I once possessed the hypersuperpowers of a cross between a Navy Seal and a Thompson’s gazelle, the guile and sagacity of a denizen of a war zone, the graceful-if-slightly-jokey self-preservational finesse of Jackie Chan.
When I moved back to Austin after my 25-year exile in St. Louis, I lost my edge. I don’t mean I lost my mental acuity; my reluctant estrangement from that treasured faculty is, alas, entirely unrelated to geography. No, I allude to the finely-honed kill-or-be-killed jumpiness I developed as a survival skill when my home was a lawless, freewheelin’ Interzone of crackheads, artists, lunatics, racist cops, drunken musicians, Vietnamese restaurants, homophobic hoosiers, and the furtive thugs who collect in doorways like old newspapers.
The topography of my new hippie South Austin neighborhood is not composed of crumbling despair and neglect, nor does it smell like a brewery, nor does its sparkling ambience derive from the glittering crunch of broken auto glass beneath every footstep. The route between my bungalow and the quickshop is not impeded by desperate junkies screaming “Scuse me! Scuse me!” (which siren call, a preamble to the separation of the own-business-mindin’ ambulist from her pocket change, is the most commonly recorded vocalization of any species — other than the police car — on St. Louis’ South Grand Ave). Nothing about my tranquil Austin domain encourages me to open the eyes in the back of my head, or to constantly re-calibrate my extrasensory ability to identify a raving nutjob at 50 yards merely by assessing the quality of his gait, or obliges me, when brunching at the lesbian coffee shop on Sundays, to absorb with my scrambled tofu the weekend casualty report: Fran was raped in her apartment on Friday night, Clara and her boyfriend were mugged outside the Upstairs Lounge on Saturday, all of Thee Lordly Jellycups’ equipment got ripped off from their van at the Hi-Pointe, that nice guy Eric died in a suspicious fire, Renee’s addict girlfriend killed herself, Elroy’s brother Spud –you know, the dude with the pit bull and Picasso’s Guernica tatooed on his neck — got stabbed in Tower Grove Park.

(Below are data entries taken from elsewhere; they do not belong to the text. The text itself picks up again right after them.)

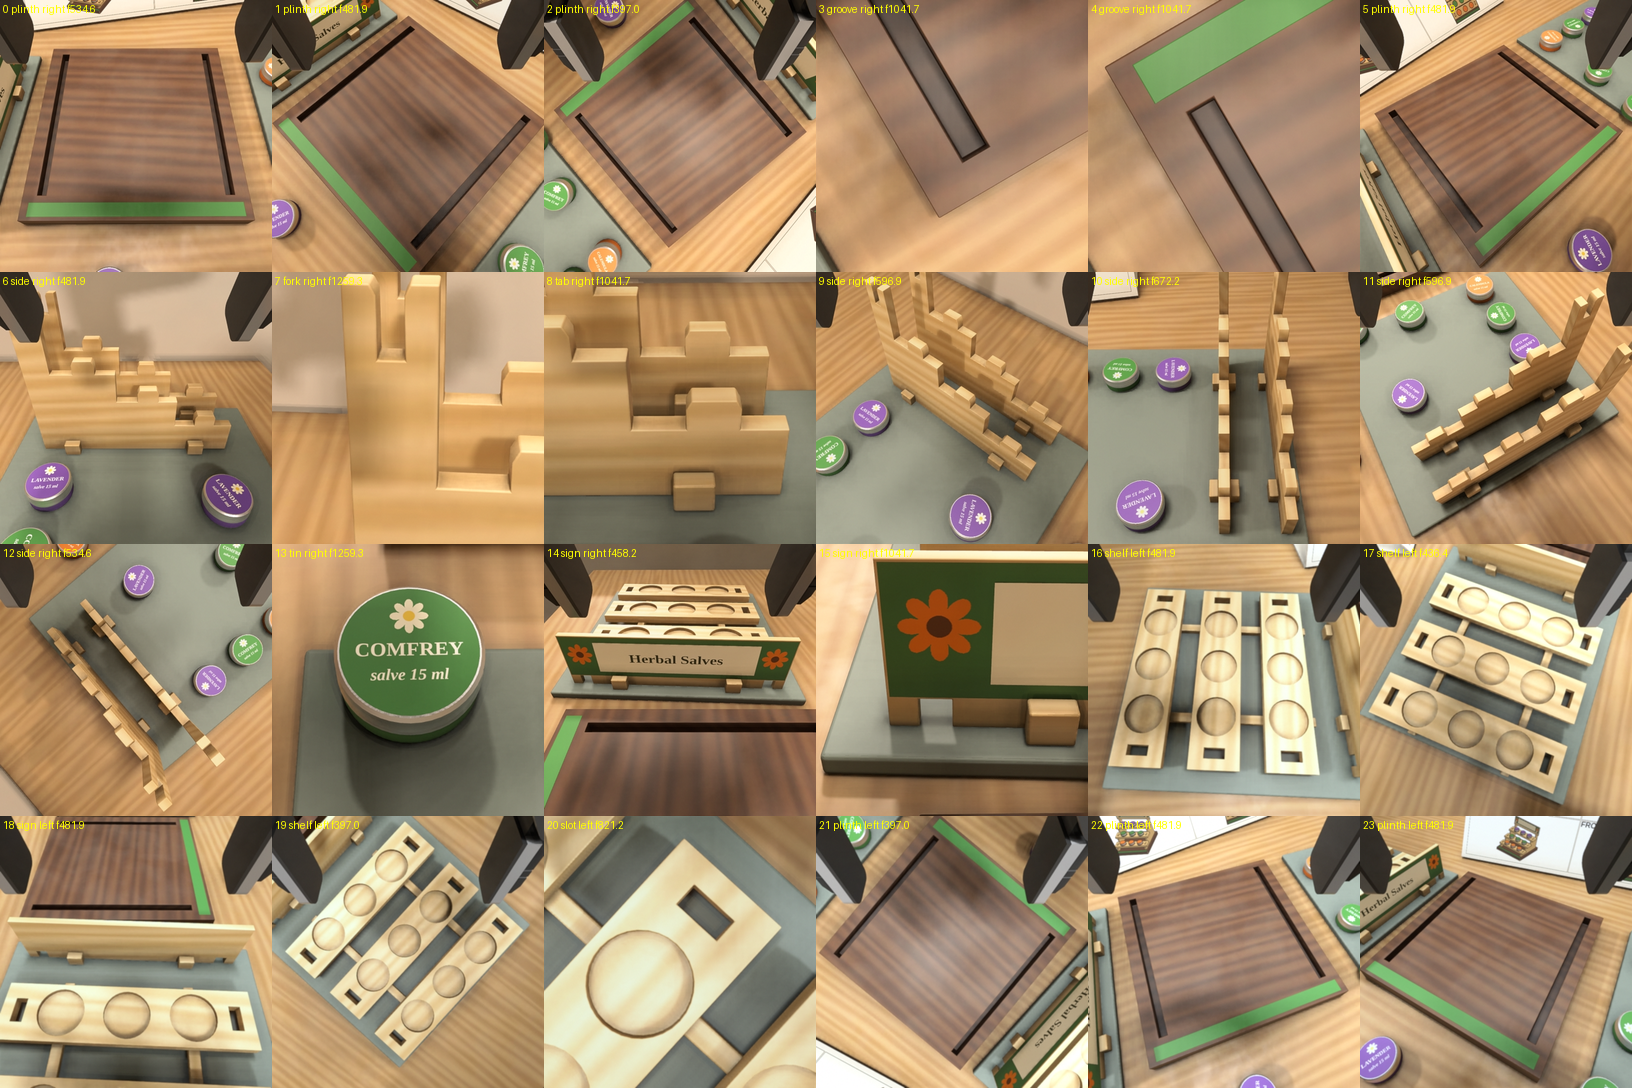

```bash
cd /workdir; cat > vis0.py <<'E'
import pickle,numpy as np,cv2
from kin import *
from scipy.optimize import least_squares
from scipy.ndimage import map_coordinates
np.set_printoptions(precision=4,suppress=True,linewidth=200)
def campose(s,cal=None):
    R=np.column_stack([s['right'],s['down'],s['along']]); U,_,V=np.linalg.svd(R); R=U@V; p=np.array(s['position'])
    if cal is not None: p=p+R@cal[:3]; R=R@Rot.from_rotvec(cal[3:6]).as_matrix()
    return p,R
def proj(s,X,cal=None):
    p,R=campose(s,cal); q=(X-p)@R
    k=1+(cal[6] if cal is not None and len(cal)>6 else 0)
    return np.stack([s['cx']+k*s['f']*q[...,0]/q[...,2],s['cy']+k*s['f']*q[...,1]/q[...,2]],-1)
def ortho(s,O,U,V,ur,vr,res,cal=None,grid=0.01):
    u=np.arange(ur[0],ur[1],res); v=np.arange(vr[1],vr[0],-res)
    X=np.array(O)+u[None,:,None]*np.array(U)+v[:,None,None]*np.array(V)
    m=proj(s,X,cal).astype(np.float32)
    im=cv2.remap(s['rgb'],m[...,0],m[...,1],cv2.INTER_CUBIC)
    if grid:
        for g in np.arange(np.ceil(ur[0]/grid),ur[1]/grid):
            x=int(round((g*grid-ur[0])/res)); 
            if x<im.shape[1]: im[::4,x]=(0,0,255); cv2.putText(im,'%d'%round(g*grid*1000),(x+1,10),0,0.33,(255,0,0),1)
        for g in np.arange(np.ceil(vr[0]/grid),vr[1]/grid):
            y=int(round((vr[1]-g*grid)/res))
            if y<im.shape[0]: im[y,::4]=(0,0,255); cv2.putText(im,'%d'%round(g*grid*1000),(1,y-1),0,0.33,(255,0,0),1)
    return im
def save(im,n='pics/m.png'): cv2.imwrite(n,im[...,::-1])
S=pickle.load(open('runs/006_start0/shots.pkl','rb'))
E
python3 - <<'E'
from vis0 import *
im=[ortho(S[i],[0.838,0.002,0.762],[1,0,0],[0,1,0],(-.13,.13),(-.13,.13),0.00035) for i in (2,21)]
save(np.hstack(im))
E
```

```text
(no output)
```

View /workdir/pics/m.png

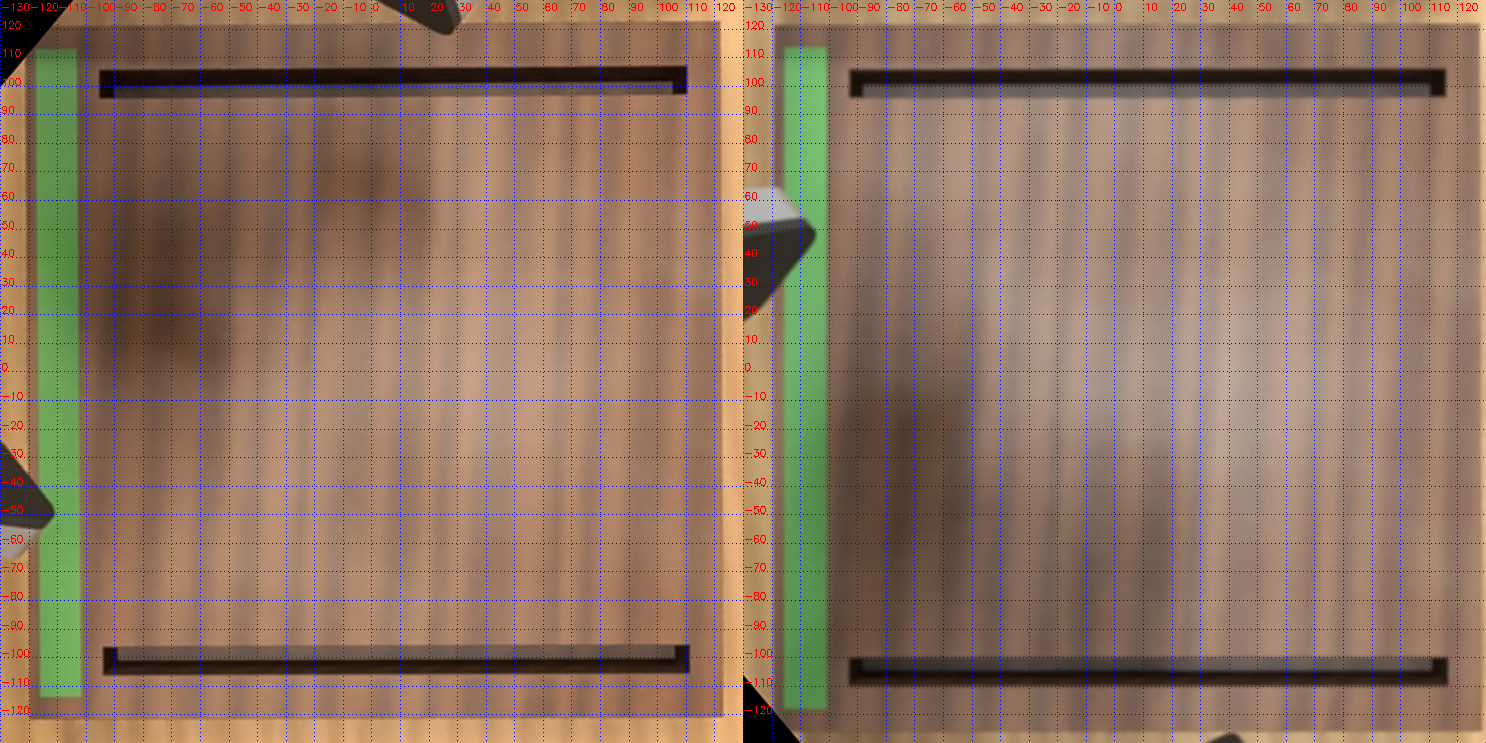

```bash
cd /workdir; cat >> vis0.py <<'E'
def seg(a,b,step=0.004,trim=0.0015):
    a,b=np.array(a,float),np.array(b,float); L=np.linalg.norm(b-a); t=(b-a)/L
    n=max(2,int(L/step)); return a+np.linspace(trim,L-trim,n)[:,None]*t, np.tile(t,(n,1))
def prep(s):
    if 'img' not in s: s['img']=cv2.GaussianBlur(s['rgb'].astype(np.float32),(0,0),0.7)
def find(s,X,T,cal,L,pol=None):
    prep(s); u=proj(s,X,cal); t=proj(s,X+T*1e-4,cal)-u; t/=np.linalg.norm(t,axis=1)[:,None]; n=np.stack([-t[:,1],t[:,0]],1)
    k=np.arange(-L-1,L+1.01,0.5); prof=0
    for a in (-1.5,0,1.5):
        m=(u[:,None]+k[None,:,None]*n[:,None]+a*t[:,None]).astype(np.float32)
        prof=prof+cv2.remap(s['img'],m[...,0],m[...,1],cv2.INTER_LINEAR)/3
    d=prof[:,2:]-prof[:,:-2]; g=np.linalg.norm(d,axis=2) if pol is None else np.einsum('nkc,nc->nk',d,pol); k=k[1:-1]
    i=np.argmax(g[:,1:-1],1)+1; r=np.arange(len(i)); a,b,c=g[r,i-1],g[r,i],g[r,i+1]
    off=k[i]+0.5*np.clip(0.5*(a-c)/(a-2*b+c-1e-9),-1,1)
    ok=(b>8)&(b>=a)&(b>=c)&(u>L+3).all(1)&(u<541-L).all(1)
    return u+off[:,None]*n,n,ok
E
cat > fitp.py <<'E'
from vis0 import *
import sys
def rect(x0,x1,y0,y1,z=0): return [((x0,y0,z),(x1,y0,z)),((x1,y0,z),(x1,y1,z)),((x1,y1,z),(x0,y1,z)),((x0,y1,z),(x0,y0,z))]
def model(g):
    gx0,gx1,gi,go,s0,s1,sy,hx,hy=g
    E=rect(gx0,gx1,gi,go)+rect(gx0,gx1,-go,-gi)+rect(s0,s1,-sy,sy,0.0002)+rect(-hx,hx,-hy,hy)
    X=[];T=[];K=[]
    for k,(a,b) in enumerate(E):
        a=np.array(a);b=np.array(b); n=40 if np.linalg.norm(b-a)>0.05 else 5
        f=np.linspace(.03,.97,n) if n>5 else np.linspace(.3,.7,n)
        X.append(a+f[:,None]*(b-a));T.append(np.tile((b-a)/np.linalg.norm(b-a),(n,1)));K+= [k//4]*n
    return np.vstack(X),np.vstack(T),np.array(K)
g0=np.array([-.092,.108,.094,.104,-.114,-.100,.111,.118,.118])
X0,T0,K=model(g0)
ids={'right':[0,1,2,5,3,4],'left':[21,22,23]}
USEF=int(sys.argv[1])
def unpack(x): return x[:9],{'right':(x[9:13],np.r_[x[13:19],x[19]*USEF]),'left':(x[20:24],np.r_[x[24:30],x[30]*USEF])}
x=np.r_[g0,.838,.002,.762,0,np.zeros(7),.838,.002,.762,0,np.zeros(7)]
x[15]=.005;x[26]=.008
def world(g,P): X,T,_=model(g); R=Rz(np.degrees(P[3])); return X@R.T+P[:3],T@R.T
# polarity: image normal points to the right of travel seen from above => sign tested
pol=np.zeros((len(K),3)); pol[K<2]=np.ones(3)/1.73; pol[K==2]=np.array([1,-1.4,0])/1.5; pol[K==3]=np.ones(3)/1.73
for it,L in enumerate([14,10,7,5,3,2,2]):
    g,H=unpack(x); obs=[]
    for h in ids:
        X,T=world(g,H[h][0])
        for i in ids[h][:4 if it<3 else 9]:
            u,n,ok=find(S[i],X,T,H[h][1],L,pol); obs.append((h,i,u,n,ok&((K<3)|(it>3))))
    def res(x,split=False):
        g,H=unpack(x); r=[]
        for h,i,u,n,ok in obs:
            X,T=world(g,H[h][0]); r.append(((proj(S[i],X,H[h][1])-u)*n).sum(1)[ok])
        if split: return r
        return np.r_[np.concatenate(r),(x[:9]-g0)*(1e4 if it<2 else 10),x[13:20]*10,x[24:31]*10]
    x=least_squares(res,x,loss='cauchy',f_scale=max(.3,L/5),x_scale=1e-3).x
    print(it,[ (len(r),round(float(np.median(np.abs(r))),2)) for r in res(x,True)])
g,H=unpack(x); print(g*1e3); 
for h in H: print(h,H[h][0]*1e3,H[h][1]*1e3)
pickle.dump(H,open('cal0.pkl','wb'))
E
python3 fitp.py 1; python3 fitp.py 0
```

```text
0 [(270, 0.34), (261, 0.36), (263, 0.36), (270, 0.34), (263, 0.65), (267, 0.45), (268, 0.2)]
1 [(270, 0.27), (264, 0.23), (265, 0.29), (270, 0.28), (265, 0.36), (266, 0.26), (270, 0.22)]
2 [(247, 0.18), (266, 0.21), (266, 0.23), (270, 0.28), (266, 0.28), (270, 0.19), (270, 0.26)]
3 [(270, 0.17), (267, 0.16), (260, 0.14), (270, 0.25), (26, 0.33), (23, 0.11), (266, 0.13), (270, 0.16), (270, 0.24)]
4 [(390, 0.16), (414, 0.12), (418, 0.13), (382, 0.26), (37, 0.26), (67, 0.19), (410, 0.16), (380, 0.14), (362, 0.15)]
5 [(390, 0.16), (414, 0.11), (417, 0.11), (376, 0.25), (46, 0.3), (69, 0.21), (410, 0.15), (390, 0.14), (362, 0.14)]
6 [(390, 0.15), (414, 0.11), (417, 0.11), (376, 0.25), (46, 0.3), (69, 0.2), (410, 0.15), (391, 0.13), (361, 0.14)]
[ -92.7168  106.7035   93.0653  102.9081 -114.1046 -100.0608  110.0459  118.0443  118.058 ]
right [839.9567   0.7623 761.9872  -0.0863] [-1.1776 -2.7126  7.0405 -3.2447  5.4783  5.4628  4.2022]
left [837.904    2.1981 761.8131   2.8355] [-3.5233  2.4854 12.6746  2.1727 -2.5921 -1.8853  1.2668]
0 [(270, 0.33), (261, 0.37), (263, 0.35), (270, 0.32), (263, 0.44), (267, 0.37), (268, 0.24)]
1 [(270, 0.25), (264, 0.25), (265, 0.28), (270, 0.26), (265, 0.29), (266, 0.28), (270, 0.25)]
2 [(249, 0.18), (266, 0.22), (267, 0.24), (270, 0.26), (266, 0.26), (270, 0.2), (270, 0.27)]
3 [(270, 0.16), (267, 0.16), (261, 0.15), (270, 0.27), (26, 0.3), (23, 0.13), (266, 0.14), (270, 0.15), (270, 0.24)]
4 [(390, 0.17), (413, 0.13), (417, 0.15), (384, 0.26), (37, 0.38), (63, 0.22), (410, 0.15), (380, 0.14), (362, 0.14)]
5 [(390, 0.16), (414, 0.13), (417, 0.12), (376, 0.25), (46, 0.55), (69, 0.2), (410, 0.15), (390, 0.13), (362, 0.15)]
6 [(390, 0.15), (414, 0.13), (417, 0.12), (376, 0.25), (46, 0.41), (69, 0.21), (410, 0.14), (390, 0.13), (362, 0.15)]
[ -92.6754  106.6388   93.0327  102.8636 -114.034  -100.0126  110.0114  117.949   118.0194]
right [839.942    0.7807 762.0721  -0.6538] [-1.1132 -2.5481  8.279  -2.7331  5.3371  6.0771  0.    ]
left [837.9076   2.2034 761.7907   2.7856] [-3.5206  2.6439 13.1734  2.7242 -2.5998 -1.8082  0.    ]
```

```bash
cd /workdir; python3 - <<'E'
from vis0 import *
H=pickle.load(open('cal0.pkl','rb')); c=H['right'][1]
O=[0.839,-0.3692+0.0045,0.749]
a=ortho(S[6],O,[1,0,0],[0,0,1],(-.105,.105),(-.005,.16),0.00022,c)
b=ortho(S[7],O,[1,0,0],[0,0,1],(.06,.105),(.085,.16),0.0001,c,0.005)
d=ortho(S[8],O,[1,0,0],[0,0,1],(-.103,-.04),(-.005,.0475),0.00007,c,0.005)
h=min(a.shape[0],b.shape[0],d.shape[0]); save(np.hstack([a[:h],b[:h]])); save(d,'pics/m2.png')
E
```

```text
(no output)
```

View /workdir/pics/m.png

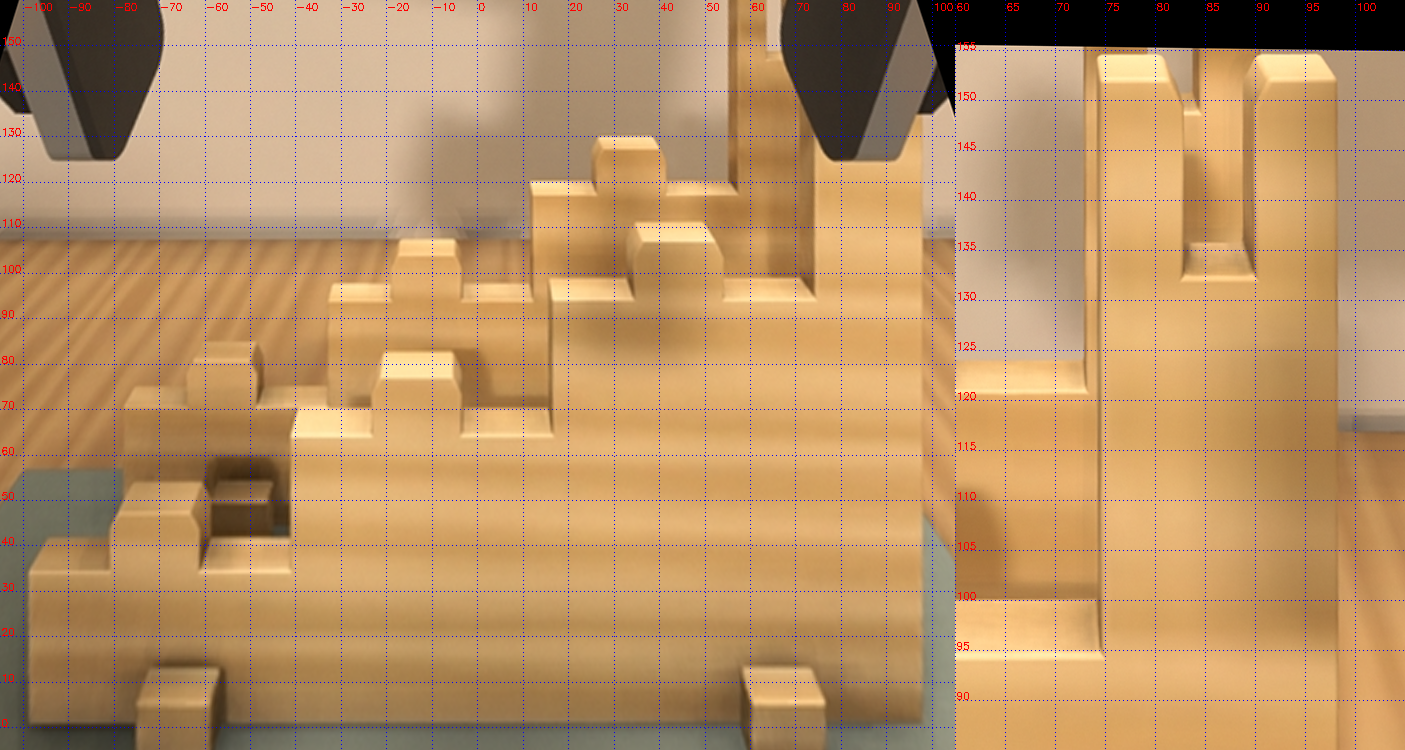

Before I moved back to Austin (the Lone Star State’s blue oasis in a desert of unenlightened red), I was under the impression that these elevated levels of violence and debilitating melancholy were normal. So it was unquestioningly that I’d slither through town like a ninja, scanning the horizon for raging dope-fiends, checking between cars for shadowy attackers, listening in the dark for sinister footsteps, inspecting the bushes for unconscious overdosing acquaintances.
But now that I’ve lost my edge — possibly a more accurate description of my new edgelessness is that self-preservation no longer demands that I maintain high levels of hyper-adreno-vigilance-with-persistent-low-grade-anxiety — and have been lulled into a non-false sense of security, a weight the size of Guam has been lifted.
“But what,” you’ll want to know, “occasions this tiptoe down memory lane, this comparison of rotten Midwest apples to organic Hill Country oranges?”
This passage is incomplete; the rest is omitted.